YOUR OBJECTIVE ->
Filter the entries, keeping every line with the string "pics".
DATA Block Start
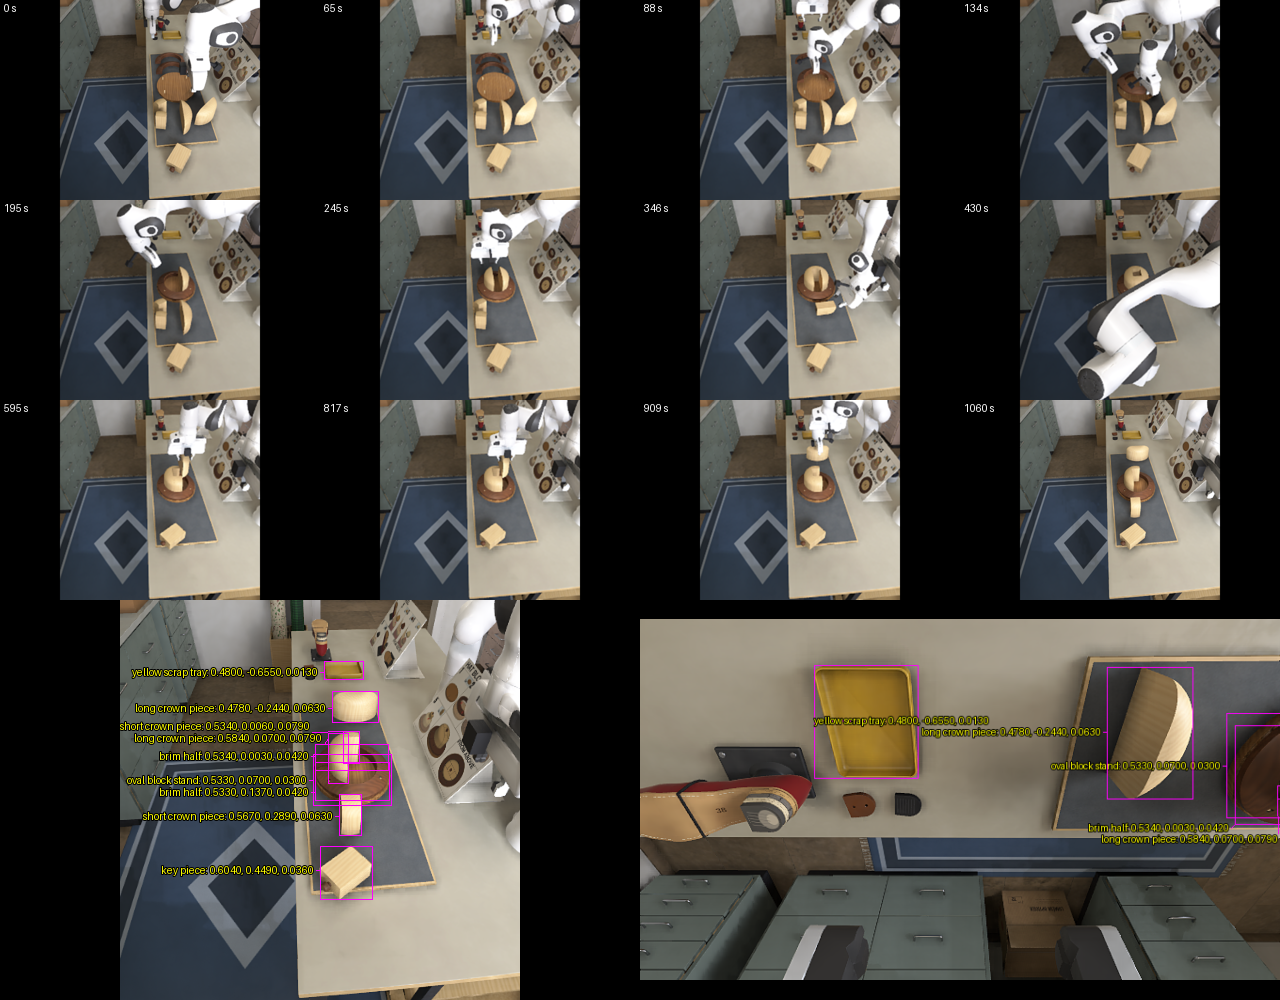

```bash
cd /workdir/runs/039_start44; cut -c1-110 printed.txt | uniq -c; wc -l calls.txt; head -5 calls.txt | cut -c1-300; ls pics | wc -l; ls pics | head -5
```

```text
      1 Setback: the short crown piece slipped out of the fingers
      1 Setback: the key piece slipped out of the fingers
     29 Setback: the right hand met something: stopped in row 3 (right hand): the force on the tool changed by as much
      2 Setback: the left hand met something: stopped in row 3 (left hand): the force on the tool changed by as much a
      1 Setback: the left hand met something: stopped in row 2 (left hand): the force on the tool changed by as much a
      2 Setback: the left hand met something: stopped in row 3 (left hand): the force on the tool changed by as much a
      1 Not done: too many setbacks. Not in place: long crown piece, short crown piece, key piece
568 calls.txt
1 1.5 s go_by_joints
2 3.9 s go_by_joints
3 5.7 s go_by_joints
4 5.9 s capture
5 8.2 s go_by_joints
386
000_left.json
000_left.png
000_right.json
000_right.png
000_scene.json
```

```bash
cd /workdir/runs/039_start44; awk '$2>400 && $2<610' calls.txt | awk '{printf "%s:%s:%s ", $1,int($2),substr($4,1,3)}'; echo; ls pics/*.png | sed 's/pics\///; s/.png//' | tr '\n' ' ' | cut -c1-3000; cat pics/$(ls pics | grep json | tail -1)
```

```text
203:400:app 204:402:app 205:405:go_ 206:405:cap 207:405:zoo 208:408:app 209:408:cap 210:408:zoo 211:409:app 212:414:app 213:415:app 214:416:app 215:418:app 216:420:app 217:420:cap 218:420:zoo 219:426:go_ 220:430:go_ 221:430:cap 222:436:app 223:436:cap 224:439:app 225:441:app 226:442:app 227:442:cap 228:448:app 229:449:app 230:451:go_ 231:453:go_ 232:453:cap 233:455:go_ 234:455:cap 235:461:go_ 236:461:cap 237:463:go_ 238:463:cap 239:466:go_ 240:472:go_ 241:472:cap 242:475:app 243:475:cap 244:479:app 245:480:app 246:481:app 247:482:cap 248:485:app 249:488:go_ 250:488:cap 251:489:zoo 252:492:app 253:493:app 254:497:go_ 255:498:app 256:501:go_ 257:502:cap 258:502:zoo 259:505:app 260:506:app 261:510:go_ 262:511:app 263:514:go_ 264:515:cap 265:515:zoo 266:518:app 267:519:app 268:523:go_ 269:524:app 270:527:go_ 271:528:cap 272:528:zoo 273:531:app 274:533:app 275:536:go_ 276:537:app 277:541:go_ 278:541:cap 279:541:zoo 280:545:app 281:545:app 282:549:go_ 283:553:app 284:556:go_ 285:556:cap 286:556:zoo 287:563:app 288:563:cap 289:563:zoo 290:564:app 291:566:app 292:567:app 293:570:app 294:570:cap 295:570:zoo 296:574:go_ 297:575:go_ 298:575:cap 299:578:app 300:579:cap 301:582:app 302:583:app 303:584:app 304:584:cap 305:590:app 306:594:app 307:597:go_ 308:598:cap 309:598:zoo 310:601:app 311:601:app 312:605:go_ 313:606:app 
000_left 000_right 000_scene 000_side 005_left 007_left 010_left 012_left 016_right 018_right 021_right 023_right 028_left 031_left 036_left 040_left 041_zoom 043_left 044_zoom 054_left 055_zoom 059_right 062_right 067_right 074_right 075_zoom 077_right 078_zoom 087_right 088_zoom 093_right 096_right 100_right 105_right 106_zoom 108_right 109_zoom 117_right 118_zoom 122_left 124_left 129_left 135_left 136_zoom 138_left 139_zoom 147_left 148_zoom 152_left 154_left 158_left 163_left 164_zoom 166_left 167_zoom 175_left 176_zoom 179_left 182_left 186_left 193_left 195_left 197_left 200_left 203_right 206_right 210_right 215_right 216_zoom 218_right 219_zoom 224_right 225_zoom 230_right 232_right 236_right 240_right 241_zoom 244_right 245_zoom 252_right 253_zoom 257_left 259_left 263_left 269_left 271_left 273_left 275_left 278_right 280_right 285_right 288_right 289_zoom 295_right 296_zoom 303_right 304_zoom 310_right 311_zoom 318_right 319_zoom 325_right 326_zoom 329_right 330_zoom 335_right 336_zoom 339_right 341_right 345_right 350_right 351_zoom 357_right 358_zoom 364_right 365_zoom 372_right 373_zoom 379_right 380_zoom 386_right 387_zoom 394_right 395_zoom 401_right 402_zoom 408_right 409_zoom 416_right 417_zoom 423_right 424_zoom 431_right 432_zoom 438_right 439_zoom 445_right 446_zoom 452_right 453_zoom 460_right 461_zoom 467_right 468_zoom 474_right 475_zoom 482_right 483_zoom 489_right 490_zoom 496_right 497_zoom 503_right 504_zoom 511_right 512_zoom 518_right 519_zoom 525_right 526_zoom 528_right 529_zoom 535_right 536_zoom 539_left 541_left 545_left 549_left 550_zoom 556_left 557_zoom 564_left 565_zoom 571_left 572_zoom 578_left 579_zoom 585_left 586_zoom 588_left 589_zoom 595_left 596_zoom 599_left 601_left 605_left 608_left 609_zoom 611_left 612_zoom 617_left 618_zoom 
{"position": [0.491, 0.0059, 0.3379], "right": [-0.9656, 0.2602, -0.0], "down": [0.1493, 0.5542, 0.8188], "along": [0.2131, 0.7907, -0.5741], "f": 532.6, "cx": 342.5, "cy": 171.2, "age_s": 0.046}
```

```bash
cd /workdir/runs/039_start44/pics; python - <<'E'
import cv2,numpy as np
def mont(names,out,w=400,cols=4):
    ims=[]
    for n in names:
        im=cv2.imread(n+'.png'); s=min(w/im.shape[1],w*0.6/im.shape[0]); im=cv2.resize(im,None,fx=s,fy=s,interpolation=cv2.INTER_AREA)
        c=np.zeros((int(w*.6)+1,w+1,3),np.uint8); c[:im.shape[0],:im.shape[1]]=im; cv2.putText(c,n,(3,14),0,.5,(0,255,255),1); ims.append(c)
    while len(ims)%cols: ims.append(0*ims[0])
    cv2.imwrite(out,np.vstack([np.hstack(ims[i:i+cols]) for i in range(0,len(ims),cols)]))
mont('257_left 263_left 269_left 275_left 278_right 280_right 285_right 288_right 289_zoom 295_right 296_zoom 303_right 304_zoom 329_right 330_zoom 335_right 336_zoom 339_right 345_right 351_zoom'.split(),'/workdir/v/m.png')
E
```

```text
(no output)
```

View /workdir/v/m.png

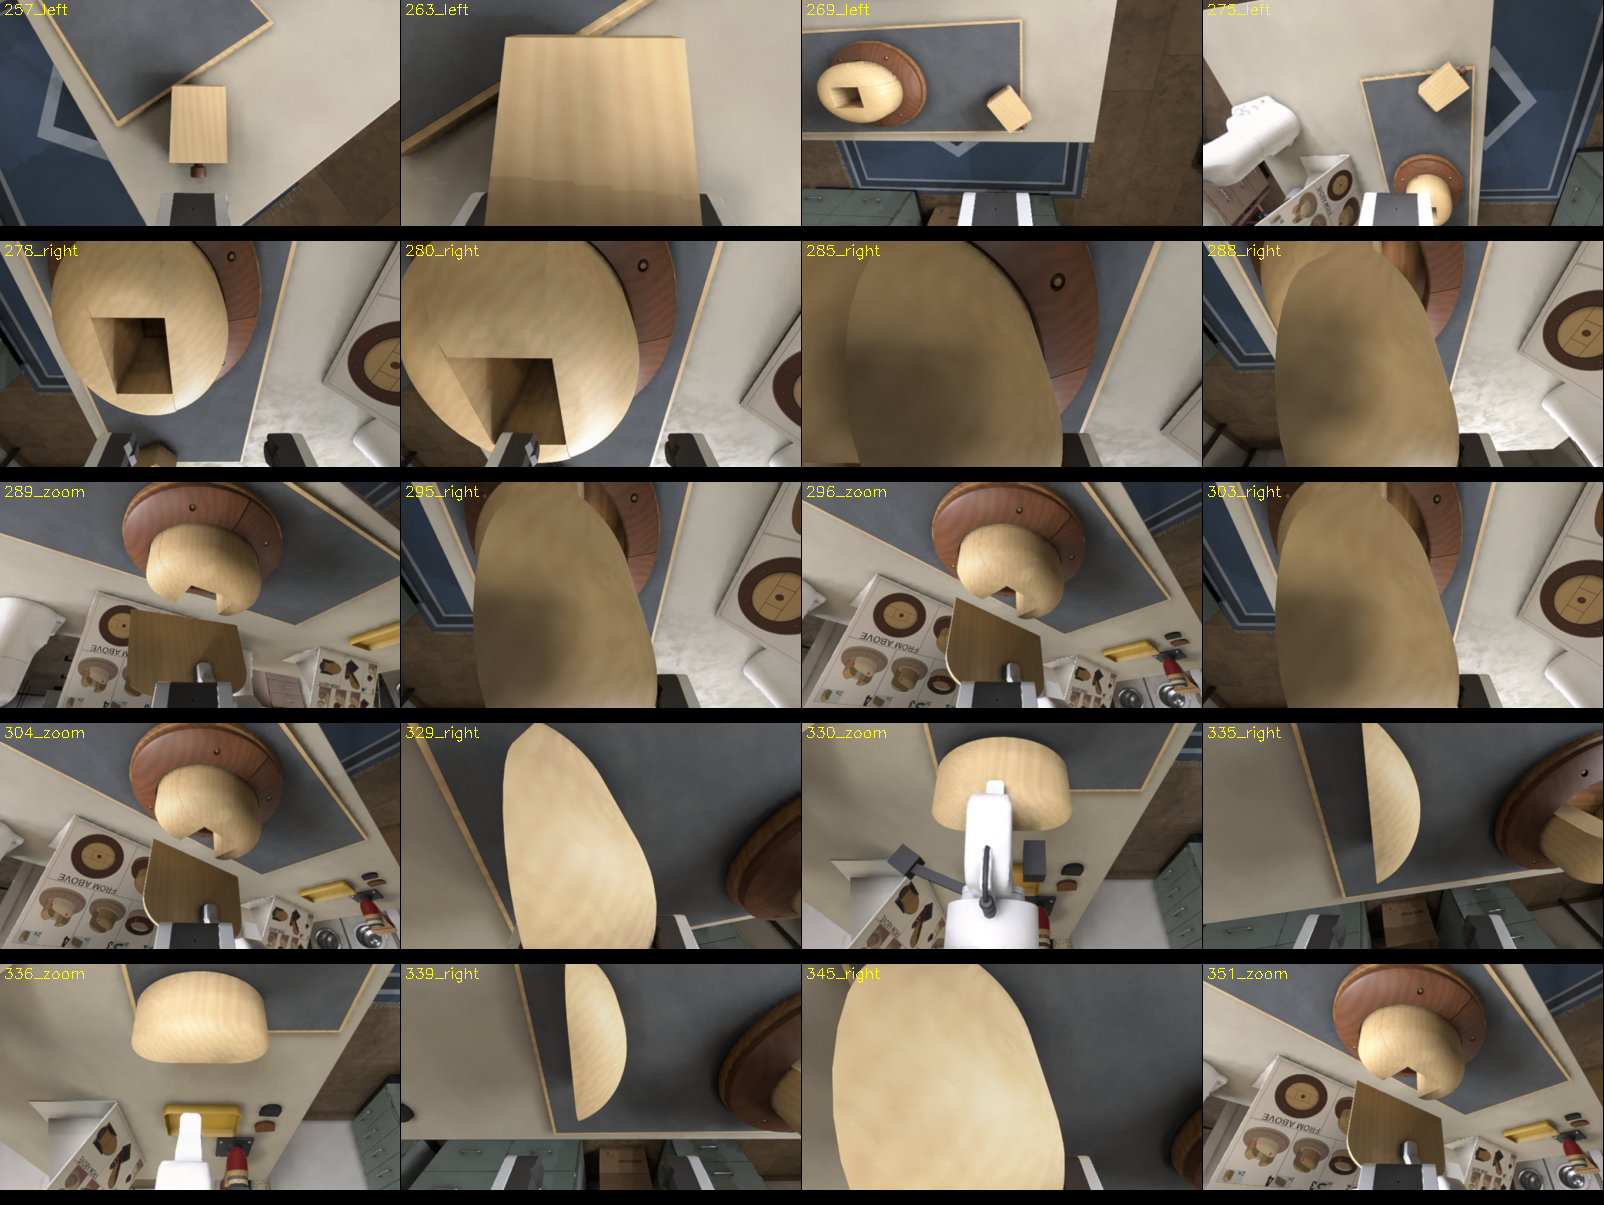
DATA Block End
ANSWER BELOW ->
cd /workdir/runs/039_start44; cut -c1-110 printed.txt | uniq -c; wc -l calls.txt; head -5 calls.txt | cut -c1-300; ls pics | wc -l; ls pics | head -5
cd /workdir/runs/039_start44; awk '$2>400 && $2<610' calls.txt | awk '{printf "%s:%s:%s ", $1,int($2),substr($4,1,3)}'; echo; ls pics/*.png | sed 's/pics\///; s/.png//' | tr '\n' ' ' | cut -c1-3000; cat pics/$(ls pics | grep json | tail -1)
cd /workdir/runs/039_start44/pics; python - <<'E'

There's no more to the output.